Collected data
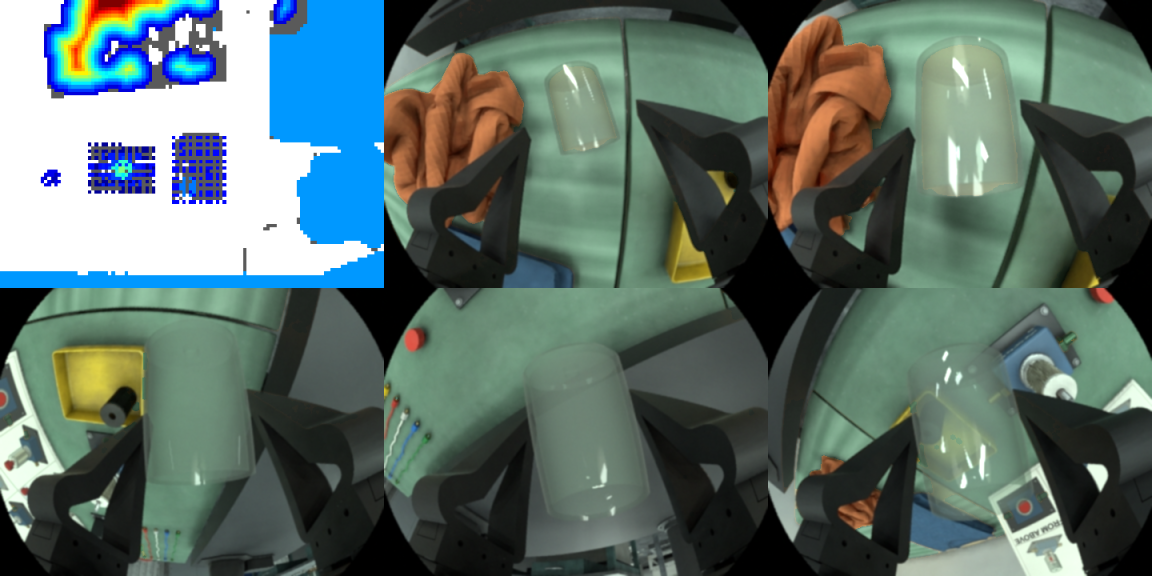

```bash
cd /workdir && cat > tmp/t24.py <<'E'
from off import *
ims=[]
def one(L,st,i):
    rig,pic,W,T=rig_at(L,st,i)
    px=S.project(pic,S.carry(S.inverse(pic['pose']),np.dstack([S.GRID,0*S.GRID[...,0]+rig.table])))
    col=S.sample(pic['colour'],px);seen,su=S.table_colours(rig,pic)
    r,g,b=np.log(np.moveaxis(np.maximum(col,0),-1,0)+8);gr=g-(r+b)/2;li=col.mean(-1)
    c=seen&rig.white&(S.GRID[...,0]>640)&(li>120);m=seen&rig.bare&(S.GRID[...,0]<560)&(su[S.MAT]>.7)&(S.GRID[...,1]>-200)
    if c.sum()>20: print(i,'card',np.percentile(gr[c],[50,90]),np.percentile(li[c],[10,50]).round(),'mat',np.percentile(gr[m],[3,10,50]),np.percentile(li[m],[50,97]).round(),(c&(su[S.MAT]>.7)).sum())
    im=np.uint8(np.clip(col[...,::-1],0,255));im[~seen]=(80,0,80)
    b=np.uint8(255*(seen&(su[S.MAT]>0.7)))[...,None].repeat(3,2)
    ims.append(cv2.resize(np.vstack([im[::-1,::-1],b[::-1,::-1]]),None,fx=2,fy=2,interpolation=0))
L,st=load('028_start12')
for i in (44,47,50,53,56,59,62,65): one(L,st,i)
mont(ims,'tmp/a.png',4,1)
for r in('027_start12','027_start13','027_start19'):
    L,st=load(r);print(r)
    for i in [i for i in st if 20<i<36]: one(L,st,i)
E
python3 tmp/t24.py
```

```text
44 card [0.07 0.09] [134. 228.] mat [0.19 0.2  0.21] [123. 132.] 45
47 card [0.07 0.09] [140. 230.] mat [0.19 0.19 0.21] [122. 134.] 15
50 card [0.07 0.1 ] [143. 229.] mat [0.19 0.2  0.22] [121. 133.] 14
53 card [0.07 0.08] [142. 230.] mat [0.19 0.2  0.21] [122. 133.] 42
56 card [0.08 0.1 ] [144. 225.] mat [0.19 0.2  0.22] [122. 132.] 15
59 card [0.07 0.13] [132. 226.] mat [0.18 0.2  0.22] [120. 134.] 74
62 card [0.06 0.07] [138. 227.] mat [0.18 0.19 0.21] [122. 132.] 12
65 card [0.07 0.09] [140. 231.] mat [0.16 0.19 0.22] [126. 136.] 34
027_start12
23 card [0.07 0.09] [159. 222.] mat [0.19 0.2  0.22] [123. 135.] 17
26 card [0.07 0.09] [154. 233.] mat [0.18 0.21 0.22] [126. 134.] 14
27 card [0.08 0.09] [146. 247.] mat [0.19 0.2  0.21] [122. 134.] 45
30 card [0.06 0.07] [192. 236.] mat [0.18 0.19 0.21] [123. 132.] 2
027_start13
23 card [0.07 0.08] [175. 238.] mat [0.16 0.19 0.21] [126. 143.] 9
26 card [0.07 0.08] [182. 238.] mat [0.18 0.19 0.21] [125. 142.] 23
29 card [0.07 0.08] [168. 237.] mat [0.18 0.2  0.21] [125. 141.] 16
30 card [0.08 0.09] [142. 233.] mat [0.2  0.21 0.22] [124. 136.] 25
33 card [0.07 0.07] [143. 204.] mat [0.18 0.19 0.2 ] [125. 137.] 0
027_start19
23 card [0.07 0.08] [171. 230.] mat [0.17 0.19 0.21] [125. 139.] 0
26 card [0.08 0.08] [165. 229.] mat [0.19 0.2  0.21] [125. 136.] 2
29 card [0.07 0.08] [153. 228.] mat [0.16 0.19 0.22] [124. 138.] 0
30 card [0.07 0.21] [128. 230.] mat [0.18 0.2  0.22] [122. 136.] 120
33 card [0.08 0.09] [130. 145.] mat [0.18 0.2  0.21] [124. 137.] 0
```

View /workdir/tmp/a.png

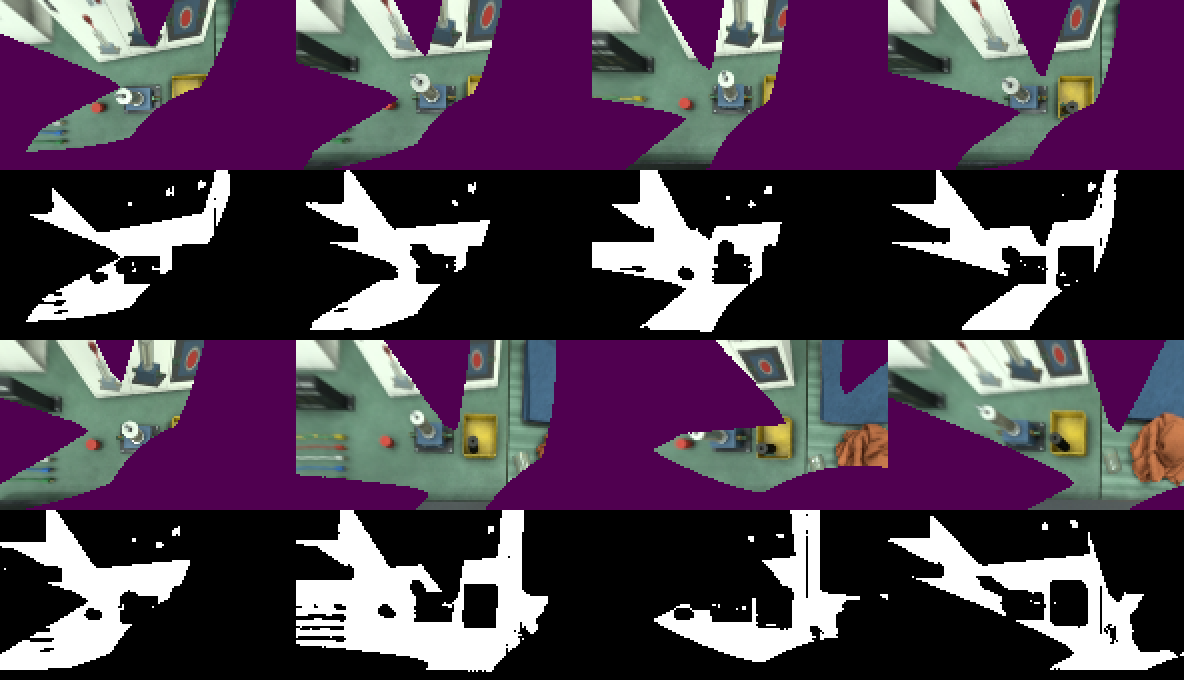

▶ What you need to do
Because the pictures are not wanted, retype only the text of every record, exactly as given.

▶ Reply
```bash
cd /workdir && cat > tmp/t24.py <<'E'
from off import *
ims=[]
def one(L,st,i):
    rig,pic,W,T=rig_at(L,st,i)
    px=S.project(pic,S.carry(S.inverse(pic['pose']),np.dstack([S.GRID,0*S.GRID[...,0]+rig.table])))
    col=S.sample(pic['colour'],px);seen,su=S.table_colours(rig,pic)
    r,g,b=np.log(np.moveaxis(np.maximum(col,0),-1,0)+8);gr=g-(r+b)/2;li=col.mean(-1)
    c=seen&rig.white&(S.GRID[...,0]>640)&(li>120);m=seen&rig.bare&(S.GRID[...,0]<560)&(su[S.MAT]>.7)&(S.GRID[...,1]>-200)
    if c.sum()>20: print(i,'card',np.percentile(gr[c],[50,90]),np.percentile(li[c],[10,50]).round(),'mat',np.percentile(gr[m],[3,10,50]),np.percentile(li[m],[50,97]).round(),(c&(su[S.MAT]>.7)).sum())
    im=np.uint8(np.clip(col[...,::-1],0,255));im[~seen]=(80,0,80)
    b=np.uint8(255*(seen&(su[S.MAT]>0.7)))[...,None].repeat(3,2)
    ims.append(cv2.resize(np.vstack([im[::-1,::-1],b[::-1,::-1]]),None,fx=2,fy=2,interpolation=0))
L,st=load('028_start12')
for i in (44,47,50,53,56,59,62,65): one(L,st,i)
mont(ims,'tmp/a.png',4,1)
for r in('027_start12','027_start13','027_start19'):
    L,st=load(r);print(r)
    for i in [i for i in st if 20<i<36]: one(L,st,i)
E
python3 tmp/t24.py
```

```text
44 card [0.07 0.09] [134. 228.] mat [0.19 0.2  0.21] [123. 132.] 45
47 card [0.07 0.09] [140. 230.] mat [0.19 0.19 0.21] [122. 134.] 15
50 card [0.07 0.1 ] [143. 229.] mat [0.19 0.2  0.22] [121. 133.] 14
53 card [0.07 0.08] [142. 230.] mat [0.19 0.2  0.21] [122. 133.] 42
56 card [0.08 0.1 ] [144. 225.] mat [0.19 0.2  0.22] [122. 132.] 15
59 card [0.07 0.13] [132. 226.] mat [0.18 0.2  0.22] [120. 134.] 74
62 card [0.06 0.07] [138. 227.] mat [0.18 0.19 0.21] [122. 132.] 12
65 card [0.07 0.09] [140. 231.] mat [0.16 0.19 0.22] [126. 136.] 34
027_start12
23 card [0.07 0.09] [159. 222.] mat [0.19 0.2  0.22] [123. 135.] 17
26 card [0.07 0.09] [154. 233.] mat [0.18 0.21 0.22] [126. 134.] 14
27 card [0.08 0.09] [146. 247.] mat [0.19 0.2  0.21] [122. 134.] 45
30 card [0.06 0.07] [192. 236.] mat [0.18 0.19 0.21] [123. 132.] 2
027_start13
23 card [0.07 0.08] [175. 238.] mat [0.16 0.19 0.21] [126. 143.] 9
26 card [0.07 0.08] [182. 238.] mat [0.18 0.19 0.21] [125. 142.] 23
29 card [0.07 0.08] [168. 237.] mat [0.18 0.2  0.21] [125. 141.] 16
30 card [0.08 0.09] [142. 233.] mat [0.2  0.21 0.22] [124. 136.] 25
33 card [0.07 0.07] [143. 204.] mat [0.18 0.19 0.2 ] [125. 137.] 0
027_start19
23 card [0.07 0.08] [171. 230.] mat [0.17 0.19 0.21] [125. 139.] 0
26 card [0.08 0.08] [165. 229.] mat [0.19 0.2  0.21] [125. 136.] 2
29 card [0.07 0.08] [153. 228.] mat [0.16 0.19 0.22] [124. 138.] 0
30 card [0.07 0.21] [128. 230.] mat [0.18 0.2  0.22] [122. 136.] 120
33 card [0.08 0.09] [130. 145.] mat [0.18 0.2  0.21] [124. 137.] 0
```

View /workdir/tmp/a.png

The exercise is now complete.